Source: Center for New York City Affairs, The Case for Ending Poverty Wages for New York City’s Human Services Workers, March 2022

  • Human services workers generally make about 71% of what government employees make, and 82% of what private sector workers receive for the same role. 

  • Human services workers are overwhelmingly female (66%), over two-thirds are full-time workers of color (68%), and nearly half (46%) are women of color. These shares are considerably higher than for New York City’s overall private sector workforce, where only a quarter (26%) of private sector workers overall are women of color. As such, pay disparities in this sector have important consequences for race and gender equity. 

  • Human service workers with a high school education and higher, core human services workers generally make about $20,000 a year less than a public sector worker with a comparable education. 

  • Poverty pay in the core human services sector means that 15% of all workers (both full- and part-time) qualified for food stamps in the 2016-18 period analysed, higher than the 12% share for all private sector workers, and much higher than for government employees (9%). 

  • Many human services nonprofits are struggling with high vacancy rates, with an estimated average vacancy rate around 11% as of March 2021, 54% of whom had a vacancy rate higher than 10%, and over 30% had a vacancy rate higher than 15% resulting in unsustainable workloads. 

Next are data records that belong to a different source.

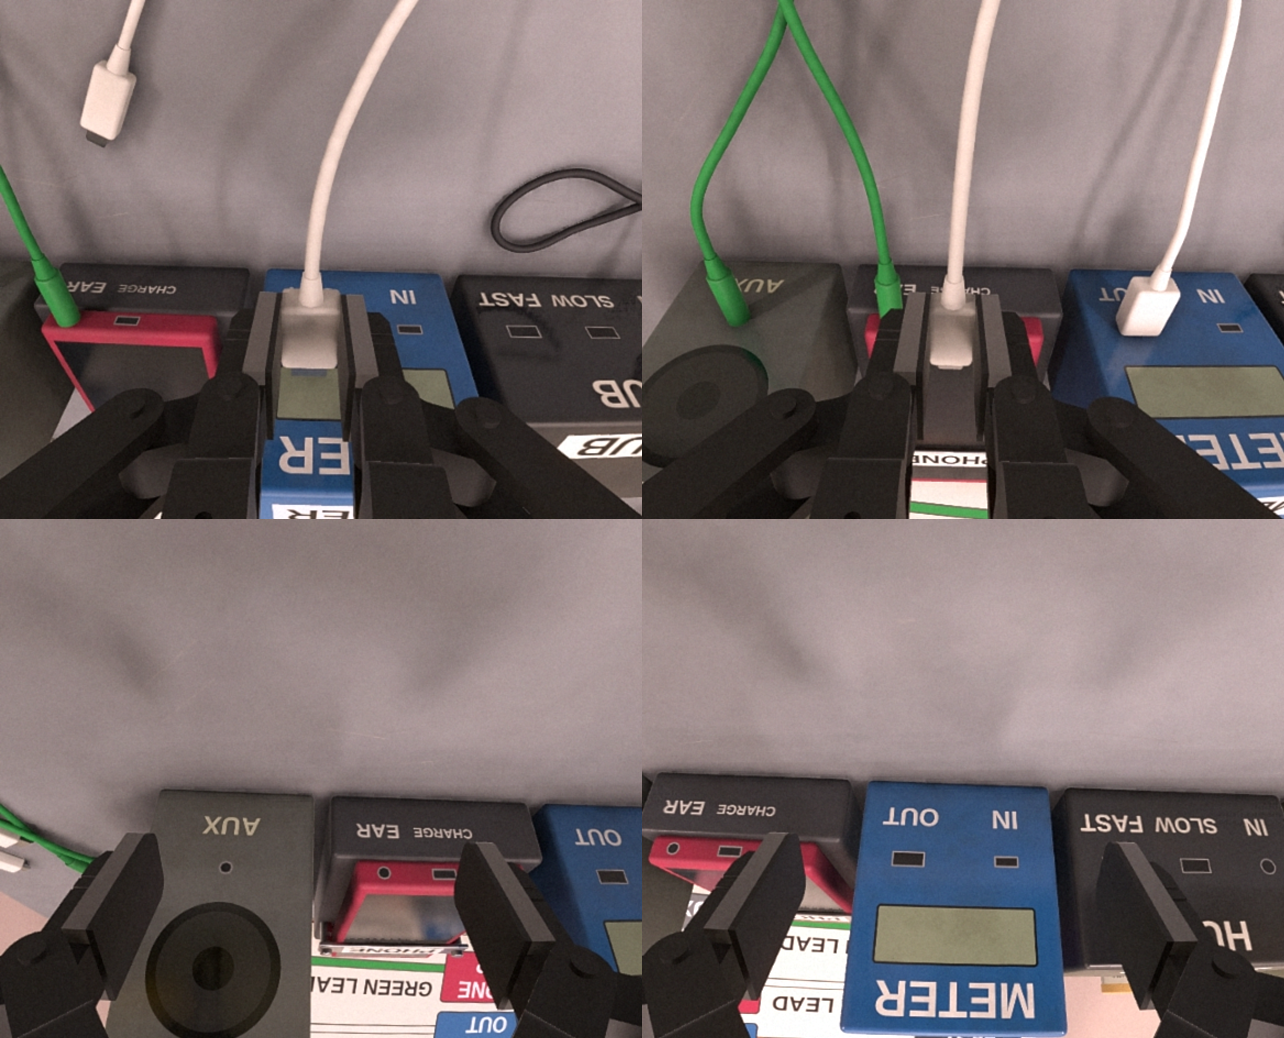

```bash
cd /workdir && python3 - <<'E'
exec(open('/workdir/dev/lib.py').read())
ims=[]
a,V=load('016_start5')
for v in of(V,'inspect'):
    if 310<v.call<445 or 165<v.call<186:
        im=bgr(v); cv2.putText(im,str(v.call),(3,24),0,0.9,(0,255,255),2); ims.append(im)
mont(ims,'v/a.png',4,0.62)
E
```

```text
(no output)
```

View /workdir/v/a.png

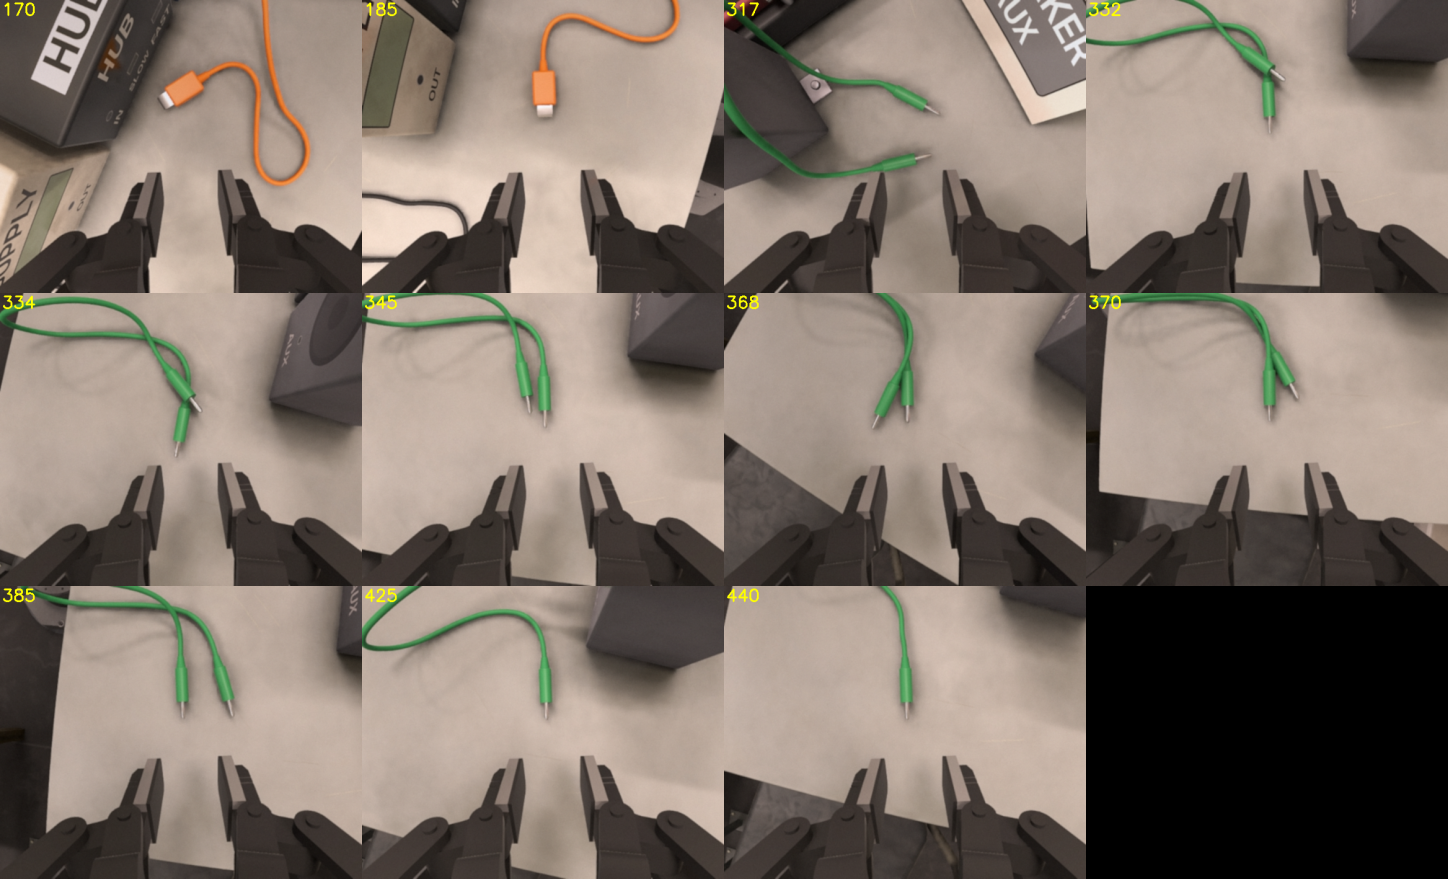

Source: Fiscal Policy Institute, Building a More Equitable New York: Human Services Nonprofits, February 2020

  • New York State Human Services workforce is comprised of upwards of 800,000 workers. 

  • Sixty-eight percent of New York State’s nonprofits anticipated being unable to meet pre-COVID-19 service demands of their communities due to underfunding.  

  • New York State' statutory cost of living adjustment (COLA) was deferred every year under Governor Cuomo’s tenure except FY22, which stripped essential human services workers over a half-billion dollars in pay. 

  • Between 2008 and 2018, the State cut human services funding by 26 percent, with lower rates now than in 1980. 

  • There are approximately 110,000 human services workers working at organizations that contract with New York City. 

  • Annual wages for human services workers are sector the second lowest-paid of all industries in the City, only after restaurants.  

  • Employment in the human services sector has grown nearly two-and-a-half times as fast as overall private-sector job growth in New York City since 1990.